What prevents us from identifying as family caregivers?

This can exist in the difference between who we are and who we want to be. Actually becoming a family caregiver is often the hardest part, as the transition can be mired in fear, resistance, and uncertainty about the future.

Careers as caregivers

Family caregivers contribute great economic value to Canada's health care system. That said, many attendees shared stories of how difficult and time consuming it was to find educational resources or financial assistance offered through government programs.

Our fragmented health care system makes it difficult for family caregivers to receive the support they need. From coordinating care to keeping records of prescription medicines, the burden of responsibility weighs heavily on caregivers as many are juggling caregiving responsibilities with family life and a full-time career.

Managing a patient's care can be even more difficult if that patient's behaviour turns aggressive due to acute changes to their personality.

"This is not a role reversal"

One attendee shared that he regularly had to clarify that he was not now playing the role of 'parent' to his ailing parent, as "not even illness can erase or overwrite the rich history of relationship." Being a family caregiver to a parent does not necessitate a role reversal, instead it offers the opportunity to re-contextualize your relationship to suit your current situation. Although it may feel this way, the role of 'caregiver' does not replace other roles that constitute our identity, such as son, daughter, sibling, friend, etc.

Caregiver stress

It's important that family caregivers separate today's battles from yesterday's decisions. Arlene and Renee shared the idea of the 'encumbered child', where children who assume caregiving responsibilities develop hostility and frustration toward their patient or other siblings. Watching a parent progress through illness is extremely difficult, and everyone in the family will handle it differently. By developing a support system grounded in understanding and compassion, siblings can reach common ground on what their parent needs and who is suitable for each responsibility.
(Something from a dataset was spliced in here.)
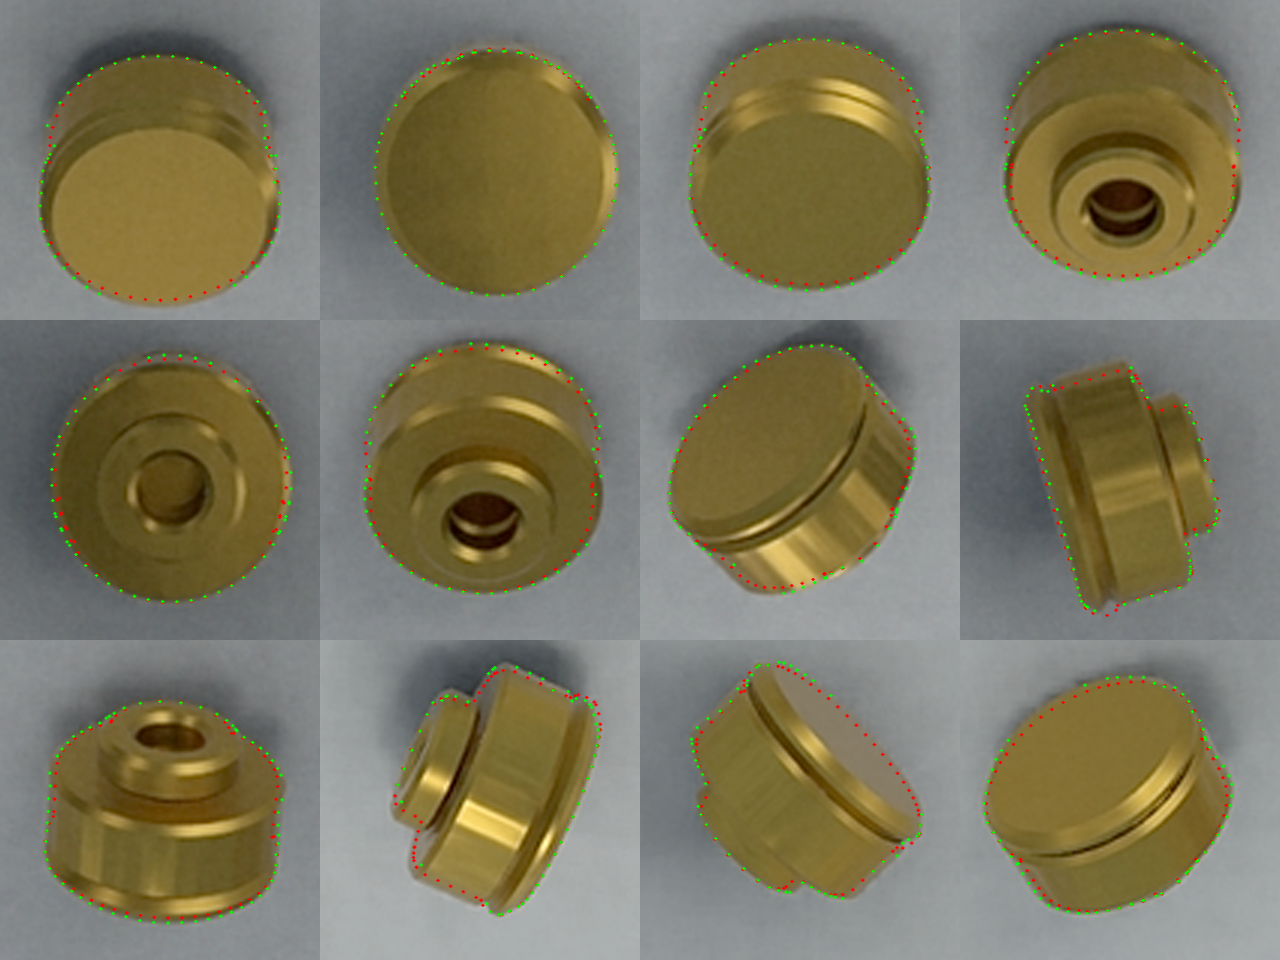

The division of responsibility among siblings is rarely perfectly equal, and it's useful to maintain open lines of communication in order to renegotiate responsibilites as the patient progresses.

Lack of control

While we can't change our situation, we can change our perceptions, behaviours, and boundries. For example:

  • Shift your expectations of yourself and others to ones that are more reasonable and attainable
  • Recognize your own limits and set boundries
  • Care for yourself!

​Being mindful of your personal limits and needs can help you anticipate issues before they compound and become unmanageable.

Benefits of caregiving

Many attendees expressed how they feel useful in their role and that it's a source of pride. Caring is also a means to build more meaningful relationships. One attendee shared how her mother's progession with alzheimer's allowed her to feel a 'state of grace' by being present in every moment.

Family caregivers can find support in local support groups, in online forums, and in hearing the stories of others who are navigating a similar experience.